Breathing. Seems natural enough. We do it without much thought. But our breath isn’t just a passive means to keep living. How we are breathing can be an indicator of our state of mind: worried or relaxed.
And breathing the wrong way can make us feel worse. But the cool thing is, we can control some of our breathing, too.
That control can be a tool to help us work through stress, to settle anxiety, to anchor us in times of emotional upheaval.
There’s a wrong way to breath
Believe it or not, body image issues can pop up in our breath. Have you ever tried to suck in your stomach, or keep it flat because we’re feeling a little self conscious? No, not me. Never.

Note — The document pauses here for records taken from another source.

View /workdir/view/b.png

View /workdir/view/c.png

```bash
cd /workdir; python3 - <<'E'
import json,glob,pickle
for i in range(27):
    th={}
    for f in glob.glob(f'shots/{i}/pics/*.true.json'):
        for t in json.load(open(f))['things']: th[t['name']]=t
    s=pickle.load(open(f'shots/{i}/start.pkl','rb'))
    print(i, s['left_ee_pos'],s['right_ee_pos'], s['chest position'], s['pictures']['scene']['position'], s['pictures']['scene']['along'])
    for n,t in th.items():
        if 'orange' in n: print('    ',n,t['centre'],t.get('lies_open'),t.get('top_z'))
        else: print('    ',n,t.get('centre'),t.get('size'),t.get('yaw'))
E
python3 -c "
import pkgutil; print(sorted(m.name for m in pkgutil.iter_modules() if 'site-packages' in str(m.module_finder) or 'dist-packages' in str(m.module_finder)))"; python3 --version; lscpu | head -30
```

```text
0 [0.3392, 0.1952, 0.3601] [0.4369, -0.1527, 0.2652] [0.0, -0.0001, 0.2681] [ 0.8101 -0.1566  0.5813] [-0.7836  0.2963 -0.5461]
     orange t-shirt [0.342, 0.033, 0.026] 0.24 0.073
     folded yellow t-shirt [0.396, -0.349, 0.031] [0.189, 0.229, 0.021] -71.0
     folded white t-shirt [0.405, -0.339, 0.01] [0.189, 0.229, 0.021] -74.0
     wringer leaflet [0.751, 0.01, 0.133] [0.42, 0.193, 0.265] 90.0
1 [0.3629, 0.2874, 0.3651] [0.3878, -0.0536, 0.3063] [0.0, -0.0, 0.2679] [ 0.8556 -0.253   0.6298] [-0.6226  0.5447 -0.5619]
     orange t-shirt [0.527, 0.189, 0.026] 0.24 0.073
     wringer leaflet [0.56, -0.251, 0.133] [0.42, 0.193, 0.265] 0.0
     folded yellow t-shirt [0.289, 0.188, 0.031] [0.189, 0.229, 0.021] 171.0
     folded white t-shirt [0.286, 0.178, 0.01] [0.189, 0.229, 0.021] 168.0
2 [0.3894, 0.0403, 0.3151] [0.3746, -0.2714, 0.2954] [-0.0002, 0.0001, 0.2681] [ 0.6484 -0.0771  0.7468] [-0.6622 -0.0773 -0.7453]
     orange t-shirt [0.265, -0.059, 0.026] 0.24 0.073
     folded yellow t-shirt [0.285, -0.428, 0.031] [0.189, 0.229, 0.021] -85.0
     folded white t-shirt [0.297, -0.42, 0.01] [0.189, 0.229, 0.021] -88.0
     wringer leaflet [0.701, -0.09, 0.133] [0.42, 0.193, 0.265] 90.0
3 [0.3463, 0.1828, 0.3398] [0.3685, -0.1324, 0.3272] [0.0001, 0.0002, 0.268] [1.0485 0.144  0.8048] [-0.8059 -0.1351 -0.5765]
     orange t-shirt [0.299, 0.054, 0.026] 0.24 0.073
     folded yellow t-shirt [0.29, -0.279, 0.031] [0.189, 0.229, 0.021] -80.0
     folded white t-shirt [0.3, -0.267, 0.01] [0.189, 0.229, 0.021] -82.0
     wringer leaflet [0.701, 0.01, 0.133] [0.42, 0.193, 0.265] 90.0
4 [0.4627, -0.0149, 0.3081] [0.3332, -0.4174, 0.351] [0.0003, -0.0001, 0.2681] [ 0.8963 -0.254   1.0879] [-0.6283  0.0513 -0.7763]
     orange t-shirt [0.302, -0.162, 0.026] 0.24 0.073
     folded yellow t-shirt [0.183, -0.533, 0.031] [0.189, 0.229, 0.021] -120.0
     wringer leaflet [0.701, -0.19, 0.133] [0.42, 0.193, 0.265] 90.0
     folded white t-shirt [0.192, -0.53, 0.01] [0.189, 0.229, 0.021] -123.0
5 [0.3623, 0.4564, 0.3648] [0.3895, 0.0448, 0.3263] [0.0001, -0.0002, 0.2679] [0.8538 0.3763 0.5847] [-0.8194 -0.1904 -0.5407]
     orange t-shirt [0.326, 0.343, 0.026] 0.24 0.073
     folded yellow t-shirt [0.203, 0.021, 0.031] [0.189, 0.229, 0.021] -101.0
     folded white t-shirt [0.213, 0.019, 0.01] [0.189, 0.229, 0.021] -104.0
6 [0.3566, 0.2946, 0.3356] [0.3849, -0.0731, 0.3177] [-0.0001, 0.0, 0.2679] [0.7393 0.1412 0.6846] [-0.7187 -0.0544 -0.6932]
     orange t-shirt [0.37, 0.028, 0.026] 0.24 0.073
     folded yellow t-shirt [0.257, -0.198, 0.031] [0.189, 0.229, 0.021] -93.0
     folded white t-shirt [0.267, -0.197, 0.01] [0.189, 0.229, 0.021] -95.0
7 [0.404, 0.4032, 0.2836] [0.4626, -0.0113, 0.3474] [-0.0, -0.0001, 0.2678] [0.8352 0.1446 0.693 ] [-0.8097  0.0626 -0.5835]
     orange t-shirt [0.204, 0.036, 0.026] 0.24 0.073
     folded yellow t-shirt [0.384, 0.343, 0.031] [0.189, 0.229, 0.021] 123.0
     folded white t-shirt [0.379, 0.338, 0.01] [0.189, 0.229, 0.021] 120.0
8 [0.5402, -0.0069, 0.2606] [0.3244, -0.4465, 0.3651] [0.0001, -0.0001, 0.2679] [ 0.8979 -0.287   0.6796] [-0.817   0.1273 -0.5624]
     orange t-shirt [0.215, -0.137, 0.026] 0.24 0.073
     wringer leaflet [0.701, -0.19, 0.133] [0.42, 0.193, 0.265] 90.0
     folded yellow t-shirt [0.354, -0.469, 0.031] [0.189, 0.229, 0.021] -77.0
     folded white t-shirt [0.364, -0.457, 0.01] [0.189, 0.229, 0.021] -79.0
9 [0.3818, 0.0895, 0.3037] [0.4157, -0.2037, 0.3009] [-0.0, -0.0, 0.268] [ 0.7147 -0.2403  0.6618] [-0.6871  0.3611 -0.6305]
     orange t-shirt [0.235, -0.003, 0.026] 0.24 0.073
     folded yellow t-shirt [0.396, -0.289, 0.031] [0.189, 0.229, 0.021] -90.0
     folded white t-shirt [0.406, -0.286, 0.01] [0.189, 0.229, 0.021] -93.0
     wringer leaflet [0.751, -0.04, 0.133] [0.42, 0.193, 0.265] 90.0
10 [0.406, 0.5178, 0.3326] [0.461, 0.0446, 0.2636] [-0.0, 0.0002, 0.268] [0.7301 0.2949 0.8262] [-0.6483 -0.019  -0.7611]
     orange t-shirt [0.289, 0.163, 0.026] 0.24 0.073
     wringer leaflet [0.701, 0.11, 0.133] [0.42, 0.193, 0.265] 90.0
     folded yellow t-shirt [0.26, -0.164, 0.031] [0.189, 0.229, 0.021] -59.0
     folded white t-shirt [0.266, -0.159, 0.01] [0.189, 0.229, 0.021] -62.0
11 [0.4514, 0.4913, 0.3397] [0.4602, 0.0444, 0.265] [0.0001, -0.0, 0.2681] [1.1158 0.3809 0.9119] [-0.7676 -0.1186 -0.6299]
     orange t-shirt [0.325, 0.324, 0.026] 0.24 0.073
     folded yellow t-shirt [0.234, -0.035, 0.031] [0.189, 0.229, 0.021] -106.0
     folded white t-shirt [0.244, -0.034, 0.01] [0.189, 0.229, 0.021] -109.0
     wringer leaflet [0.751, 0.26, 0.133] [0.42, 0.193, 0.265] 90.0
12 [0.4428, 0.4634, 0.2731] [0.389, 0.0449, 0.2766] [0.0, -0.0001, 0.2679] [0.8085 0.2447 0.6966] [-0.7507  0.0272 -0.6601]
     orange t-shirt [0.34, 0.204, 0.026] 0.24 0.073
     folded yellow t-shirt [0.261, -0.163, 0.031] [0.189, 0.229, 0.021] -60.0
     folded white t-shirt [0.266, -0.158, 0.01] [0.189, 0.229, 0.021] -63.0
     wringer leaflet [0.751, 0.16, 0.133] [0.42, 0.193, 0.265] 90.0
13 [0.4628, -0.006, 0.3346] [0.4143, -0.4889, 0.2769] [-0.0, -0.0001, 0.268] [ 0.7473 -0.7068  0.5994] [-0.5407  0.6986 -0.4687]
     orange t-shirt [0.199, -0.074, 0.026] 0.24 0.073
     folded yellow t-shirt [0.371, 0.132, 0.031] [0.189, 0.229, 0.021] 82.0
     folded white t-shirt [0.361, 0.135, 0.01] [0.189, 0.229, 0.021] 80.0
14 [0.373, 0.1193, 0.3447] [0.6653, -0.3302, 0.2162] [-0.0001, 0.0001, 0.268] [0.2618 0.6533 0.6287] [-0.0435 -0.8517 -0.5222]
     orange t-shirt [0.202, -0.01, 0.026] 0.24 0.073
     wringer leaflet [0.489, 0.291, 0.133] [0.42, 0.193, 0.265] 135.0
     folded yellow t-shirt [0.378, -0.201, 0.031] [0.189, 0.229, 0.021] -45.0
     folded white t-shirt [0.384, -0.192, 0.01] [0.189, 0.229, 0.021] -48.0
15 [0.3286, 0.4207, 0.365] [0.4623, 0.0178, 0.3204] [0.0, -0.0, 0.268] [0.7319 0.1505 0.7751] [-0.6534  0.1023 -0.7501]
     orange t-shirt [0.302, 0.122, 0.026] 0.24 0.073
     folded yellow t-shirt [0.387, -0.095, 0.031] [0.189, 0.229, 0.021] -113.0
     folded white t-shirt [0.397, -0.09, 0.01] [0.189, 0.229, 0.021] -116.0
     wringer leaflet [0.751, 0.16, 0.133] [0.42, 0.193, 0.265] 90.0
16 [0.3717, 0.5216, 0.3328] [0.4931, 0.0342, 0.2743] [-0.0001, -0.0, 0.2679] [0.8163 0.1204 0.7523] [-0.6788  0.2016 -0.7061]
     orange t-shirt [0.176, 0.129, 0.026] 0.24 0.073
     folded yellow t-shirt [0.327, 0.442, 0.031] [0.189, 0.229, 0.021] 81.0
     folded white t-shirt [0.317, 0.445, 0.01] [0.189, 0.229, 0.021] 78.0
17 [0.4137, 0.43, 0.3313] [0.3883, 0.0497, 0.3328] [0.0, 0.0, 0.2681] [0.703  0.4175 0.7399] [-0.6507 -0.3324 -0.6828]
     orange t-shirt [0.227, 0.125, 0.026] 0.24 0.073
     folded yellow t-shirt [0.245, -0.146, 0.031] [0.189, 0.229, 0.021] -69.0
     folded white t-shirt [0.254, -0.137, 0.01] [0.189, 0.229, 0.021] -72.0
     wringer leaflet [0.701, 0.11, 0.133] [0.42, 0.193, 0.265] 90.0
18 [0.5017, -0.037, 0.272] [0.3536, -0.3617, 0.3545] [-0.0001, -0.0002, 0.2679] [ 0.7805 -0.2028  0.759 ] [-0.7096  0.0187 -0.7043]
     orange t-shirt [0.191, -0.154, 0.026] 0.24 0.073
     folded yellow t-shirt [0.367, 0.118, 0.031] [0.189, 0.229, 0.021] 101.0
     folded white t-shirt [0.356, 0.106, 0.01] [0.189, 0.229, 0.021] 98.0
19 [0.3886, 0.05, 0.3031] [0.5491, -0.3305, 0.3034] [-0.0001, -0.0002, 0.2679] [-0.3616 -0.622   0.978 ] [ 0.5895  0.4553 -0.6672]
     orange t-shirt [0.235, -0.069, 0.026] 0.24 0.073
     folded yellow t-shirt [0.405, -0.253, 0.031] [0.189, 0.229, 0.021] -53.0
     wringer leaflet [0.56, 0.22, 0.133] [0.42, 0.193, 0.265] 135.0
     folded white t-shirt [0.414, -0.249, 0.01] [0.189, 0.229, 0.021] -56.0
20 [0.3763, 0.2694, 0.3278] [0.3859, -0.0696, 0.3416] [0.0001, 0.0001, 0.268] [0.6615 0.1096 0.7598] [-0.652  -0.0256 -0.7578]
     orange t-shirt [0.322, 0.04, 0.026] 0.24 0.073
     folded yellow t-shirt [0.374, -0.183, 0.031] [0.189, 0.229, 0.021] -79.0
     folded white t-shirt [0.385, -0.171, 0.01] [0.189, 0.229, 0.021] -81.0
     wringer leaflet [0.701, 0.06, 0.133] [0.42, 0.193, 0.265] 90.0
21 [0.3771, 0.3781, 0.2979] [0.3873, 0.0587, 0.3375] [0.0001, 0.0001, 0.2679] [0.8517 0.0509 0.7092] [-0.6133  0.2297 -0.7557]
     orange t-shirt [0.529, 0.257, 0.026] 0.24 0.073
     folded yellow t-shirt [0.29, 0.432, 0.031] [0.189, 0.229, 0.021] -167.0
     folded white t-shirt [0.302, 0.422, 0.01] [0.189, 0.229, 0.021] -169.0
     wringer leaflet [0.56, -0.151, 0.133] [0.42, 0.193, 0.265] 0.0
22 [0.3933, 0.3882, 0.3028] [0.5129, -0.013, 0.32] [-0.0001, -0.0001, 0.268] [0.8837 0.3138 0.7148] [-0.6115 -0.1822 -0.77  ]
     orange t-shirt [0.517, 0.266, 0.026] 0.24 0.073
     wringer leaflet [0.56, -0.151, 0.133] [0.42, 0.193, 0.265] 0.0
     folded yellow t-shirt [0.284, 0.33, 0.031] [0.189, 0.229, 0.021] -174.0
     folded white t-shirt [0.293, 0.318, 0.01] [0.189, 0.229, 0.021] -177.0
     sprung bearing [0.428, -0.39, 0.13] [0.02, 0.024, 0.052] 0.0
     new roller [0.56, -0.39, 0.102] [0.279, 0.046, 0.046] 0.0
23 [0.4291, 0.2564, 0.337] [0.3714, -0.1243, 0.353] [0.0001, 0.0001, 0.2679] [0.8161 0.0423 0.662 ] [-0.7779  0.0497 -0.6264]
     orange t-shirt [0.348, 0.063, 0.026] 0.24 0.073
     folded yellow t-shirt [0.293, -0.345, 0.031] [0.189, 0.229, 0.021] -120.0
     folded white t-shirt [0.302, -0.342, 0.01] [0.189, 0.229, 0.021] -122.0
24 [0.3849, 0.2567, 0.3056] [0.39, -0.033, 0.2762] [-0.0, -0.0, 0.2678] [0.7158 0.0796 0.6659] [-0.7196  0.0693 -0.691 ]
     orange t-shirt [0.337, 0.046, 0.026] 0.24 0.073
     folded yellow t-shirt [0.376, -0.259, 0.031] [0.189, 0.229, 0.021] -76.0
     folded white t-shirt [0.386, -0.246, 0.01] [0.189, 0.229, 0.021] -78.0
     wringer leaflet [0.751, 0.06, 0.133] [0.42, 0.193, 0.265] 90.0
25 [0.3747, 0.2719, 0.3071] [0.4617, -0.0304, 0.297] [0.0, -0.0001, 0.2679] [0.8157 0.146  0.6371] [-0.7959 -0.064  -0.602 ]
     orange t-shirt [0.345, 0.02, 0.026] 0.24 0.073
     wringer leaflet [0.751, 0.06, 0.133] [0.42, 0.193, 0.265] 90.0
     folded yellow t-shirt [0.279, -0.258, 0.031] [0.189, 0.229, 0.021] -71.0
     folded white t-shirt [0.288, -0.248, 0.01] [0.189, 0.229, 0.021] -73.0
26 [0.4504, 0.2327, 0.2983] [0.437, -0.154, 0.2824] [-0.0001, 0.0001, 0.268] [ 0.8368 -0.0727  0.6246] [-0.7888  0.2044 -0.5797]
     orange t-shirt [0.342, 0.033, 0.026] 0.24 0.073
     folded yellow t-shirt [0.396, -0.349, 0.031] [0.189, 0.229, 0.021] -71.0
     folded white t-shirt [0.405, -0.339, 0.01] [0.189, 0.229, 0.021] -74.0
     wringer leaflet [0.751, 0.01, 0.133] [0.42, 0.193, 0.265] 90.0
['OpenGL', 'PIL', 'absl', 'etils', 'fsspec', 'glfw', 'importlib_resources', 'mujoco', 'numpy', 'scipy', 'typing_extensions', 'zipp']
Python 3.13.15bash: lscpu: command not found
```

Whatever it is, we somehow decided we wouldn’t let our bellies move out when we breathe.
But that’s wrong.
Our breath needs to take up our whole expanse, engaging the diaphragm. We know the diaphragm is engaged when our belly comes out a bit and goes back in with the breath.
(According to this site, we get a third less oxygen when we hold our stomachs firm.)
We also create tension (cuz we like to make things harder for ourselves or what?) when we breath high up in our chests. This kind of breathing puts us right in the middle of our fight or flight mode–anxiety territory. (also, if you find you’re holding your breath, big indicator you’re stressed)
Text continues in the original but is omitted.